The statement is resumed today on his Twitter profile also by Brian Eno, co-producer along with Tony Visconti of the so-called Berlin Trilogy by Bowie. It is Eno who, in 1977, following the need expressed by Visconti to find something special to complete Heroes, knowing Fripp well and his way of playing having already recorded a couple of albums with him, he calls him on the phone and says to him point blank: "You feel like coming here and playing some dirty rock'n'roll ?. " Fripp now lives in New York, he is re-emerging from the three-year retreat from the world of music and has not touched the guitar since 1974, but he accepts anyway, and sees that he is delivering a first-class flight ticket to Berlin in no time. At the Hansa Studios, which has just arrived and without even recovering from the jet lag, he puts the jack of the Les Paul into the mixer and improvises his splendid and liquid electric guitar line with the unmistakable deep and sustained sound. Unsatisfied, it affects three versions. Eventually Tony Visconti in the final mixing stage overlaps them all,
Now the point of dispute is precisely the recognition as a "featured performer" - more or less the protagonist in a film - a role that from the point of view of royalty is fundamental and very different from the simple participation as a session musician (PPL plays more in the USA or not the function of our SIAE, with all the necessary differences). The story was explained in detail by David Singleton, manager of King Crimson and partner of Robert Fripp in DGM, shortly before a concert by the band currently touring the United States. The PPL, therefore, informed the DGM that Fripp will no longer be paid royalties as a "featured performer" for Heroes since the production did not credit him, in 1977, as such. The PPL, supported by lawyers for the David Bowie Estate, cites a law on the subject that came into effect in 1990, claiming that it can be applied retroactively even if Heroes was published in the 1970s. It is not taken into consideration that Tony Visconti and others involved in the production of Heroes have always acknowledged that Fripp was a co-author of the song, nor are the numerous interviews by Bowie who affirm Fripp's decisive role, taking refuge behind the fact that the magical formula "featured performer" is not used in the album liner notes.

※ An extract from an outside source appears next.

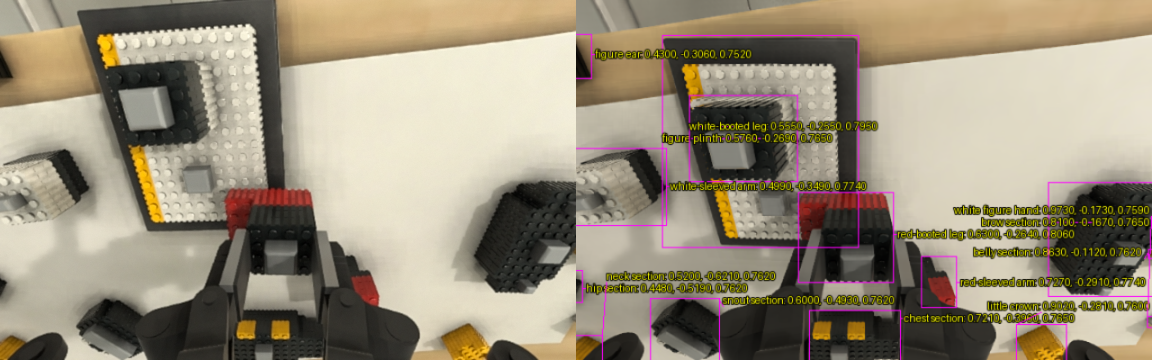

If from a strictly artistic point of view the question of Friulian ownership may seem truly laughable, so much so, it does not seem to be the case both for those who hold the rights to the works of Bowie today, and for PPL. It therefore seems quite clear that, given the success of the two Bowie albums, those who now take care of the legacy of the White Duke have all the advantages of wanting to degrade the role of Fripp to that of a mere session man, or session musician.